Violencia y juventud: tema de debate en Filven 2010

Foro: Malandros: identidad, poder y seguridad

Erick Mayora

Los espacios de la IV Feria Internacional del Libro en Venezuela (Filven), no sólo han fungido como escenarios para la venta de libros y promoción de la lectura. El debate se ha hecho presente. Malandros: identidad, poder y seguridad fue el nombre del foro que se llevó a cabo en el salón Simón Rodríguez de dicha feria, que tiene lugar en el estacionamiento del Parque Generalísimo Francisco de Miranda desde el pasado viernes 12 de noviembre.
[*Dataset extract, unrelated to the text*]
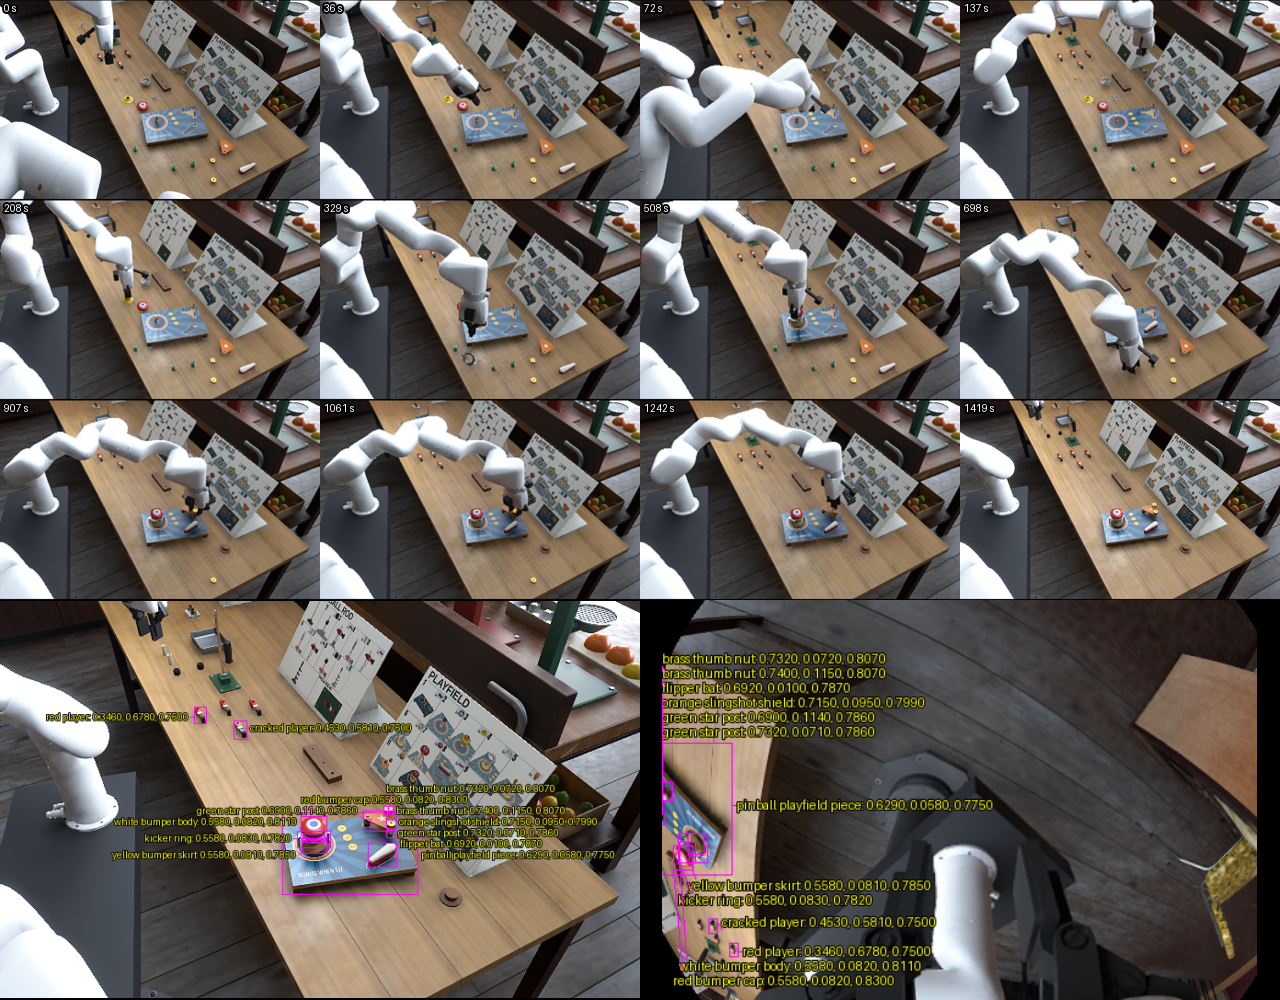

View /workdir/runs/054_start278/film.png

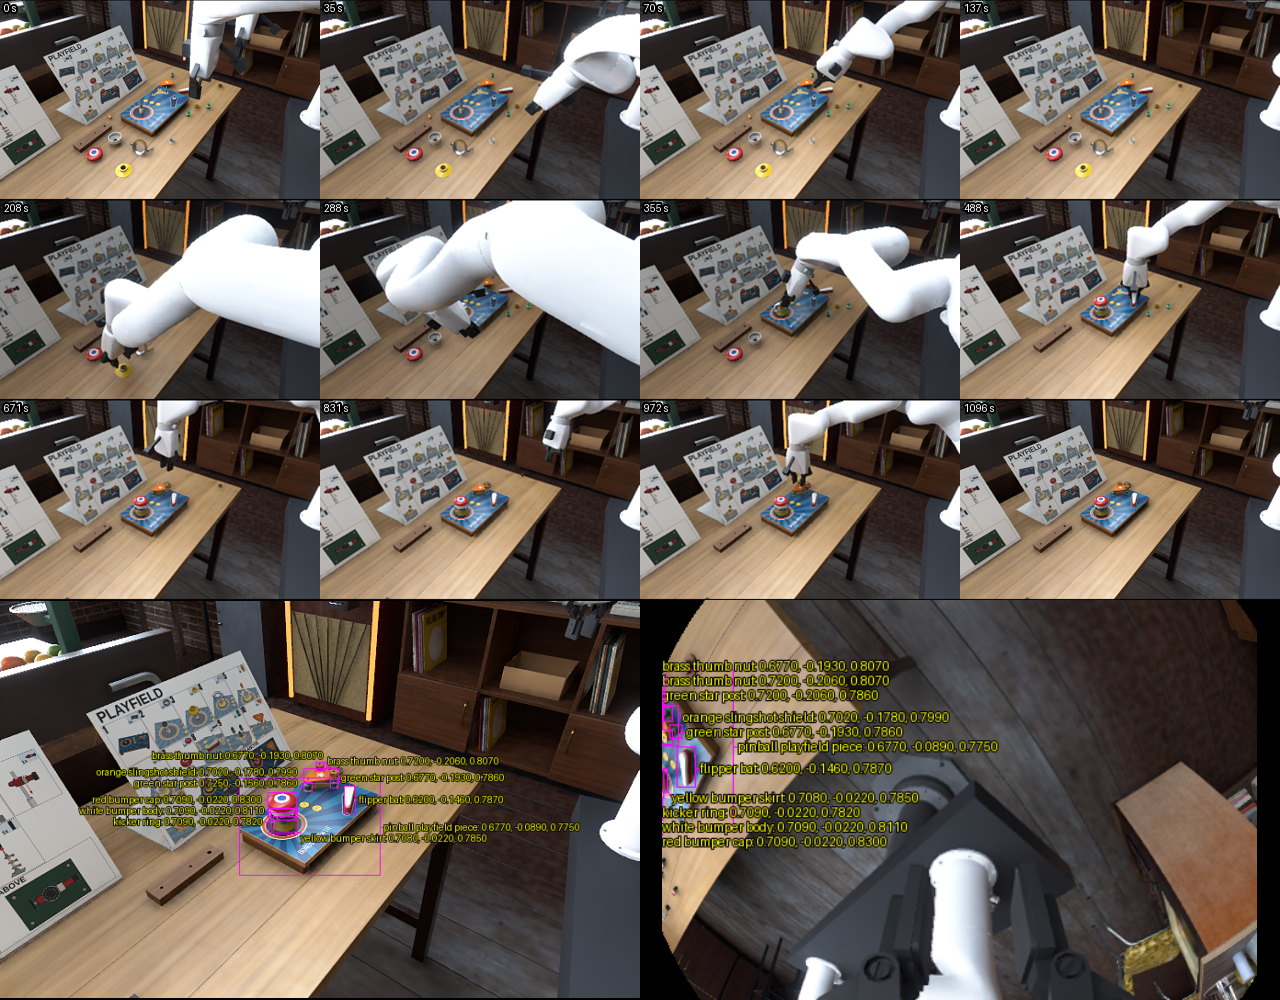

El fenómeno de violencia delincuencial y su vínculo con la población joven de barrios urbanos fue el principal aspectos abordado en el marco del foro.

El control de armas, el fomento del empleo juvenil y de las capacidades productivas de los jóvenes, el hecho de permitirle a los muchachos la inserción en redes sociales, el reconocimiento de la problemática de inseguridad y violencia delincuencial y la necesidad de replantear el papel de la comunidad en la lucha contra el delito fueron algunas de las líneas de acción propuestas en la actividad para hacer frente a esa violencia que hoy envuelve principalmente, como víctimas y victimarios, a los jóvenes de barrios urbanos.

En el evento, promovido por Juventudes OTRAS, Tiuna El Fuerte y Voces Latentes, participaron como ponentes Verónica Zubillaga, investigadora del Laboratorio de Ciencias Sociales (LACSO) y de la Universidad Simón Bolívar; Andrés Antillano, profesor e investigador del Instituto de Ciencias Penales de la Universidad Central de Venezuela y Félix Caravallo, estudiante de la Universidad Bolivariana de Venezuela y líder de la comunidad El Encanto, en La Vega.

Foro con los ponentes. Foto, Erick Mayora

Para Verónica Zubillaga, la violencia delincuencial en jóvenes se da bajo cuatro lógicas de acción: como una respuesta ante la amenaza a la integridad física, como un mecanismo para la solidificación de nexos en un grupo, como una destreza profesional con la que se logra respeto y aceptación y como una forma de expresión de masculinidad que permite el reconocimiento del joven como varón dentro de su entorno.

Andrés Antillano hizo especial énfasis en manejar el tema como un asunto sumamente político para lograr avances positivos en la resolución del conflicto, entendiendo el término político en su sentido más amplio y no en el sentido técnico y operacional que se le ha dado. “La política busca responder una interrogante: ¿Cómo podemos vivir juntos?, y esa búsqueda pasa por la resolución del problema de la inseguridad”, señaló.

Por su parte, Félix Caravallo compartió con el público la experiencia de trabajo comunitario que, junto a otras personas, realiza desde hace años en el barrio donde vive. Su gestión comunitaria para combatir la violencia comenzó desde el ámbito deportivo, luego se extendió al ámbito político (a través de los consejos comunales) y a partir de 2003 ha trabajado de la mano con la Universidad Bolivariana de Venezuela. Sin embargo, Caravallo sostuvo que los proyectos no se ejecutan sino que, por el contrario, terminan muriendo en centros de documentación; por ello denunció la deuda social que tiene el Estado con los venezolanos y demandó una mayor articulación institucional del poder constituido que responda eficientemente a las comunidades. “La falta de articulación institucional es el gran enemigo en la lucha contra la delincuencia en nuestras comunidades”, señaló.